In the past decade, millions of people have fled their homes to find safety and a future. World Vision notes that there are currently more than 80 million displaced people around the globe; of those, 30-34 million are children. This means that one in every 97 people in the world is now forcibly displaced.
With the ongoing COVID-19 pandemic and the recent tragedies in Afghanistan and Ukraine, the situation has become even more dire.
James Milner is Project Director of The Local Engagement Refugee Research Network (LERRN), a seven-year Social Sciences and Humanities Research Council (SSHRC)-funded partnership between researchers and civil society practitioners based primarily in Canada, Jordan, Kenya, Lebanon and Tanzania. LERRN wants to make sure that refugees’ voices are heard as the team tries to help resolve the predicament of refugees.
Milner put together a large team of researchers and graduate students to help with LERRN. Among them are are three Carleton University PhD Students.
Deo Mwapinga
Deo Mwapinga worked with Burundian refugees In Katumba and Mishamo settlements in Tanzania for five years from 2012 to 2017. In this position, he continued his keen interest in helping refugees.
His PhD research focuses on refugees during two political periods: Rwandese refugees in the 1980’s and Burundians in the 2000s.
Mwapinga says his research will help provide a better understanding of long-term solutions and how available tools can best be employed to help refugees. “It also shows how skewed politics of citizenship aimed at undermining a particular group of people may unravel state security.”
Mwapinga is delighted that his research will be a great opportunity to engage more refugees in the discussion, “an experience that has been missing out.” He shares that, for many years, the voices of problems and solutions for refugees have mainly come from global north-based researchers and organizations. “As a researcher from the global south and from within, I have a lot to offer in terms of a perspective that is missing from people who have dealt and lived with refugees for decades.”
Rachel McNally
Rachel McNally grew up in small-town Nova Scotia, where she first started to welcome refugees to Canada as a refugee sponsor. “One thing I quickly realized was, even though we could help a few refugee families, there would always be more families in a similar situation, which led me to study the global and systemic challenges that refugees face.”
She came to Carleton to pursue both an MA and now a PhD.
As the Knowledge Mobilization and Translation Officer with LERRN, McNally and her team are involved in several projects. Among other things, she is organizing an international webinar series, bringing together scholars and people from a refugee background from around the world to discuss the ethics of forced migration research. She is also mentoring scholars living in the Dadaab Refugee Camp in Kenya to help them bring their research on refugee education to publication in the Working Papers Series.

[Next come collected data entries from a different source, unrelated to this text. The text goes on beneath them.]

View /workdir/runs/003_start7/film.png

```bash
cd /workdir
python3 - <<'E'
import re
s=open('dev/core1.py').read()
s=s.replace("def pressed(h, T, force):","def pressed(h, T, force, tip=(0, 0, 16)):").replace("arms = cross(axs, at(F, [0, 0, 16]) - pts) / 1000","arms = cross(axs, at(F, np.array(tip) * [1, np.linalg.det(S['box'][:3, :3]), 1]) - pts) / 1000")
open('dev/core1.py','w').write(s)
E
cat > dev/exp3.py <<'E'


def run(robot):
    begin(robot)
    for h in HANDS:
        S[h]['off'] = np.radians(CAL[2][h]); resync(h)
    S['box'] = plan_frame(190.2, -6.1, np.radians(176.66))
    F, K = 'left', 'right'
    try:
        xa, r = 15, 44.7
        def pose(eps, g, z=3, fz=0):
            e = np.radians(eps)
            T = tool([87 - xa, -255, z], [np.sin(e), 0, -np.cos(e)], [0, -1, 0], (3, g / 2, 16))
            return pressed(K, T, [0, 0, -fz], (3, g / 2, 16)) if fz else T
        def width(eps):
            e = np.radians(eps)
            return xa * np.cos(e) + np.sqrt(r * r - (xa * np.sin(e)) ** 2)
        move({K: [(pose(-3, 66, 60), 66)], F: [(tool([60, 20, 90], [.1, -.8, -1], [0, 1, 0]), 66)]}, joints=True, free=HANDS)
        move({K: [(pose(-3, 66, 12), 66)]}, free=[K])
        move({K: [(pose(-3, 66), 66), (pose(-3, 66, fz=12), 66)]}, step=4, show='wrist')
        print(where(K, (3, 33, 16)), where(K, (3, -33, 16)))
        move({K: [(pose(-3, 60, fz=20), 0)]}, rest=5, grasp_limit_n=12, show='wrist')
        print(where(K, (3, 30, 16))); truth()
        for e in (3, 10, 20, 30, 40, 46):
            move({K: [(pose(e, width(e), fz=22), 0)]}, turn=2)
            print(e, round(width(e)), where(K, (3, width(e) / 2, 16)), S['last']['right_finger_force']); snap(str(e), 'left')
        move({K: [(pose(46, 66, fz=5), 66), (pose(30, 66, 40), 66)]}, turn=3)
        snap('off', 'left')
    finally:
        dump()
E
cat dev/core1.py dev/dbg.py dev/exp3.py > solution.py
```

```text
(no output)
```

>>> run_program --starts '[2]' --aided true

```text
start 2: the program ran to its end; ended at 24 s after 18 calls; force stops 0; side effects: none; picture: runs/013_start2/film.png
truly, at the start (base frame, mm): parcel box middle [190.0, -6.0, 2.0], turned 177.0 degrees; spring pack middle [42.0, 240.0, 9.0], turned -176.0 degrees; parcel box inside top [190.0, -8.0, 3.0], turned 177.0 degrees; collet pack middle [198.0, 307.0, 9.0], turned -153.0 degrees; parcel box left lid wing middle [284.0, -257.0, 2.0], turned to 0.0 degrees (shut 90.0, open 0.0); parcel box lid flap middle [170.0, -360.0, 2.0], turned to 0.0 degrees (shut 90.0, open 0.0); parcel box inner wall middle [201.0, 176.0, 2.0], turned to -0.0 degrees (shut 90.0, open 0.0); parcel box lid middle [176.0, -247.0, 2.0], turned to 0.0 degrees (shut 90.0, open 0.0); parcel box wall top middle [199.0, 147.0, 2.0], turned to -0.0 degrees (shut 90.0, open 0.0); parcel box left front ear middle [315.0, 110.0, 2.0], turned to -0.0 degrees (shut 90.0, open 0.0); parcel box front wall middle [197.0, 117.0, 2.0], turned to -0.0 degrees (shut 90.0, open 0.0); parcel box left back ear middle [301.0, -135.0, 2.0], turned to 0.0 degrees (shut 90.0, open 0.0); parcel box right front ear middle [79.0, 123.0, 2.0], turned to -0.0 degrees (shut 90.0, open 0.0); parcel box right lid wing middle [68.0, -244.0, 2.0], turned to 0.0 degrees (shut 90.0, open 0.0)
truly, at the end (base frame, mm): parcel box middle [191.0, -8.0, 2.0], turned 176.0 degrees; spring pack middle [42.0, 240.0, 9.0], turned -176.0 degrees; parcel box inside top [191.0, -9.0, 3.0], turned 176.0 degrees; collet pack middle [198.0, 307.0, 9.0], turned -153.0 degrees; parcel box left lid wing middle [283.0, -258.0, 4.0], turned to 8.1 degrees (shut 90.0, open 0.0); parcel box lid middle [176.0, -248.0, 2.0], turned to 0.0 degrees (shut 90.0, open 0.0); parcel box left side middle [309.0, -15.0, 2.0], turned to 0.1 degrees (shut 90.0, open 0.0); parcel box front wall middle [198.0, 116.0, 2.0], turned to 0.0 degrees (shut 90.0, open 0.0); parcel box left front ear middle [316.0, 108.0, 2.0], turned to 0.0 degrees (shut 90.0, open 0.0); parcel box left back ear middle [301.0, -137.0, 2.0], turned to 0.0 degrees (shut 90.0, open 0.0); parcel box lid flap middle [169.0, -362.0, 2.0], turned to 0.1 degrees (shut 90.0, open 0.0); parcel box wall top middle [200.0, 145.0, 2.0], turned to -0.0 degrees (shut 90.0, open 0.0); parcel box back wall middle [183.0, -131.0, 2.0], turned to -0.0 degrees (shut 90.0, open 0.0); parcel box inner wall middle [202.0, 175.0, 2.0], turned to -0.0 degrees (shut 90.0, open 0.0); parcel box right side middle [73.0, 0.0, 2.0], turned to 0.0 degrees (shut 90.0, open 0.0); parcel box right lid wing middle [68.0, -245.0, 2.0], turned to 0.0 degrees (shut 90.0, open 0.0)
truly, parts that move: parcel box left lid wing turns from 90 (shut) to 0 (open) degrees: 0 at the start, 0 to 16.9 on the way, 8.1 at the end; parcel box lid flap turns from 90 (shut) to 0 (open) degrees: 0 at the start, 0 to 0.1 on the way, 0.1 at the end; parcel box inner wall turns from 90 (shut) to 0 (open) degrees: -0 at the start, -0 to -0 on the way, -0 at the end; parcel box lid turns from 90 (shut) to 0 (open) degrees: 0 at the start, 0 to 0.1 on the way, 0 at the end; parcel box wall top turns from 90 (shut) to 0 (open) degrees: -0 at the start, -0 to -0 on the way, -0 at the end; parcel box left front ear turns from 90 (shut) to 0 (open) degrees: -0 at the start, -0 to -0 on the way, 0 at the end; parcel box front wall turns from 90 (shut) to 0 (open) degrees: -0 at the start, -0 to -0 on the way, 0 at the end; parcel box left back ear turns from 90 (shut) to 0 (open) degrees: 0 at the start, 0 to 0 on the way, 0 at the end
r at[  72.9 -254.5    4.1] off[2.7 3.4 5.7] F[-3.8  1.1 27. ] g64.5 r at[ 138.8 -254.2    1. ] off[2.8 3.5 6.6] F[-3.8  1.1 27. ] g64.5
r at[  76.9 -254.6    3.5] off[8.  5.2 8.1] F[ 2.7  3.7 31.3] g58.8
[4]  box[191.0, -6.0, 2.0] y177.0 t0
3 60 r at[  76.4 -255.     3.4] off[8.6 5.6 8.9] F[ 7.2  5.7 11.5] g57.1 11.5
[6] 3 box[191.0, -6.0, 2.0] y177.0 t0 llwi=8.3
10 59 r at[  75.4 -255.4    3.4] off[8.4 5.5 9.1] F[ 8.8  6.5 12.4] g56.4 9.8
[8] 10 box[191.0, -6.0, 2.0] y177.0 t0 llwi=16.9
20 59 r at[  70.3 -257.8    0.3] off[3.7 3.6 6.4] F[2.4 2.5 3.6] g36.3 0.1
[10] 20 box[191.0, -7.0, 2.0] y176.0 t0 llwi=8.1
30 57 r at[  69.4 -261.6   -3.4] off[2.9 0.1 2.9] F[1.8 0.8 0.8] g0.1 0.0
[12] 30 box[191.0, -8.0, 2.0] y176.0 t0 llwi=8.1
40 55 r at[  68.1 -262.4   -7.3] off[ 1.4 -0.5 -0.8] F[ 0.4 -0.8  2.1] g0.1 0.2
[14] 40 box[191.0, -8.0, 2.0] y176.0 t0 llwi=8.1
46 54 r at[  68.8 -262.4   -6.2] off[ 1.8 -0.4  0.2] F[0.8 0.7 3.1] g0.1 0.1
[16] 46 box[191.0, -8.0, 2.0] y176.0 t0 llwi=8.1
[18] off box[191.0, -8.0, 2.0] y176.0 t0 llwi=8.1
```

Her PhD research takes a slightly different bent. Through archives and interviews, she will examine the factors that have affected the ability of refugees with disabilities and medical conditions to access resettlement in Canada. She notes that refugees with disabilities are often excluded from programs and from academic research.
“I want to bring attention to this diverse group of refugees, who like all refugees, deserve opportunities to rebuild their lives. Also, my personal experience living with health issues has made me more sensitive to the challenges that refugees with health conditions face in accessing adequate treatment. In Canada, I can access the medical treatments that I need to stay alive and to pursue my goals. I would like refugees with medical needs to have those same opportunities.”
Amanda Klassen
Throughout her studies, Amanda Klassen has been very interested in different aspects of refugee issues, particularly after learning more about her own family’s history and experience of forced migration.
“I have come to understand how every context is different and complex, and that policies and solutions cannot be one size fits all,” shares the PhD student.
Her research focuses on the emergence and implementation of global commitments relating to the protection of refugee women and girls.
“Despite 30 years of attention to the protection needs of women and girls, the inclusion of gendered perspectives in global policy has been limited. And these policies have not resulted in changes in the ability of refugee women to access these protections.”
As such, Klassen hopes to demonstrate that in order for the commitments and policies to be transformative, refugee women must be included in all stages of these processes. She also hopes that her findings will be useful as a tool in the development of better policies, which will have a positive impact on the lives of refugee women and girls.
Klassen came to Carleton to work with Dr. Milner and has been fortunate to work with LERRN on a number of different projects, including co-authoring a reference paper that helped inform the United Nations High Commissioner for Refugees’ flagship publication People Forced to Flee: History, Change and Challenge. Most recently, she co-led the development of an online fieldwork training and cross-cultural research course for graduate students.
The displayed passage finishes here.